The electronic ignition (EI) system is responsible for producing and controlling a high energy secondary spark. This spark is used to ignite the compressed air/fuel mixture at precisely the correct time. This provides optimal performance, fuel economy, and control of exhaust emissions. This ignition system uses one coil for each pair of cylinders. Each pair of cylinders that are at top dead center (TDC) at the same time are known as companion cylinders. The cylinder that is at TDC of the compression stroke is called the event cylinder. The cylinder that is at TDC of the exhaust stroke is called the waste cylinder. When the coil is triggered both companion cylinder spark plugs fire at the same time, completing a series circuit. Because the lower pressure inside the waste cylinder offers very little resistance, the event cylinder uses most of the available voltage to produce a very high energy spark. This is known as waste spark ignition. The EI system consists of the following components:

The CKP sensor is a permanent magnet generator, known as a variable reluctance sensor. The magnetic field of the sensor is altered by a crankshaft mounted reluctor wheel that has seven machined slots, six of which are equally spaced 60 degrees apart. The seventh slot is spaced 10 degrees after one of the 60 degree slots. The CKP sensor produces seven pulses for each revolution of the crankshaft. The pulse from the 10 degree slot is known as the sync pulse. The sync pulse is used to synchronize the coil firing sequence with the CKP.

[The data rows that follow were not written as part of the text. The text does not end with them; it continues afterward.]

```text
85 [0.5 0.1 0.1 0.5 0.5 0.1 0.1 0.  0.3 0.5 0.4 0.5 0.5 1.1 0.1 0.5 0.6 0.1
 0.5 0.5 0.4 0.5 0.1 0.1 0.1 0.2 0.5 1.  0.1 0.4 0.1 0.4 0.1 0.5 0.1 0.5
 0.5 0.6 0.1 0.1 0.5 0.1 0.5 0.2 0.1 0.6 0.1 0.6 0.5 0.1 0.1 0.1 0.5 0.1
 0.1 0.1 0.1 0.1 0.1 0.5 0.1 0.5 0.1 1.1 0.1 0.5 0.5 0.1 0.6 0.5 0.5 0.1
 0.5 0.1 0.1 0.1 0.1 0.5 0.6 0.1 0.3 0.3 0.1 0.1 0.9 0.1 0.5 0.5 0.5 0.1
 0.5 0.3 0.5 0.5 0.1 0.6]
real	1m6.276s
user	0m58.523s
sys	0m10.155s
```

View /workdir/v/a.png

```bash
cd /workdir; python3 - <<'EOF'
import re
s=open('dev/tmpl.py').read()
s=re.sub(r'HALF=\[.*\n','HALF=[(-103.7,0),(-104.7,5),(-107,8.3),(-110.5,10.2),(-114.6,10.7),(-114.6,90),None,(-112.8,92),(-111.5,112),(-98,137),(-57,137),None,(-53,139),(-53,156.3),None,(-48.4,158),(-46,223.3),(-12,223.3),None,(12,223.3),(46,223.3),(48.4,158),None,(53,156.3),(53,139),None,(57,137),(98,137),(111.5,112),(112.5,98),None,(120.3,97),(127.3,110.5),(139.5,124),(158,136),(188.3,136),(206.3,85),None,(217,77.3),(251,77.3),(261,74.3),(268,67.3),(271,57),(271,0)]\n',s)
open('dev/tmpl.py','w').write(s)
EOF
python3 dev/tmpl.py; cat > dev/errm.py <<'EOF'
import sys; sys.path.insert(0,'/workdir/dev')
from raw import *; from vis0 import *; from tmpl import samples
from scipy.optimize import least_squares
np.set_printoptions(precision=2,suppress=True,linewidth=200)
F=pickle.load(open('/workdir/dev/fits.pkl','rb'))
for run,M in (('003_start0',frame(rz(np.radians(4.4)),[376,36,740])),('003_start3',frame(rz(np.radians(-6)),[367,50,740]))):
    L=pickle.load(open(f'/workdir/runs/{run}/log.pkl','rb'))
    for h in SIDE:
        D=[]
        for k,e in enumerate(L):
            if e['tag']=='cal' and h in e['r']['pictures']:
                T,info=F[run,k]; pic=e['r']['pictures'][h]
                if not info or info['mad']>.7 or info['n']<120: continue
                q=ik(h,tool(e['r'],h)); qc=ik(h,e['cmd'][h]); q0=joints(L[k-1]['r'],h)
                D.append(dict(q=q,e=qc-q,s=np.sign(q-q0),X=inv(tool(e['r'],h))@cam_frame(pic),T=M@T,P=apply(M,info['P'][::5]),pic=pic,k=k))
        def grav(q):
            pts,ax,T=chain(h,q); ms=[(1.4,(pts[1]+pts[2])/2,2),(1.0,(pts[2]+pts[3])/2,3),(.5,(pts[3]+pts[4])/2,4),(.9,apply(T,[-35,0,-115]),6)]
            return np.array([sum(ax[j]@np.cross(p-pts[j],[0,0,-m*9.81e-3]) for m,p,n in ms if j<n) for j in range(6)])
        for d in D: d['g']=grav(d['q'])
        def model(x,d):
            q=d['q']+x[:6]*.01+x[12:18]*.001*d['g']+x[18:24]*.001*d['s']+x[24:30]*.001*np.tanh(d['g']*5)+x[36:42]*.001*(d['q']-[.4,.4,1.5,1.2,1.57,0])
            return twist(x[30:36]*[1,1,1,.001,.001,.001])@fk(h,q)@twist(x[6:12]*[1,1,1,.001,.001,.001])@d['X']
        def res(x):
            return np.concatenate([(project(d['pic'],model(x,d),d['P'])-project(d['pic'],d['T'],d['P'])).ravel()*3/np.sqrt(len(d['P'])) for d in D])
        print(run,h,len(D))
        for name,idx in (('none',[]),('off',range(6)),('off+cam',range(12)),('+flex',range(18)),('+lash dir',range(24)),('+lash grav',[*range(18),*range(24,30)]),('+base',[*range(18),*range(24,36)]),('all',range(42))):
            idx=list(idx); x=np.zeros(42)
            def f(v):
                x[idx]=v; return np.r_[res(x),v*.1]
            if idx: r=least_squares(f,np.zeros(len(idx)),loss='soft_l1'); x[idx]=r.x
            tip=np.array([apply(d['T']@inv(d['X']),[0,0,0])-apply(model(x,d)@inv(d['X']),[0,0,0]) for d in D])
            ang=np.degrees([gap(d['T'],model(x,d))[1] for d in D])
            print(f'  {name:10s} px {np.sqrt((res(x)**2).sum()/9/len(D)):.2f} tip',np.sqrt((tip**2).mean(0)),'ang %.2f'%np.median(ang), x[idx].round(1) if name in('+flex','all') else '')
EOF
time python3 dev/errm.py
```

The camshaft position (CMP) sensor signal is a digital ON/OFF pulse, output once per revolution of the camshaft. The CMP sensor does not directly affect the operation of the ignition system. The CMP sensor information is used by the powertrain control module (PCM) to determine the position of the valve train relative to the crankshaft. By monitoring the CMP and CKP signals the PCM can accurately time the operation of the fuel injectors. The CMP sensor is connected to the PCM by a 12-volt, low reference, and signal circuit.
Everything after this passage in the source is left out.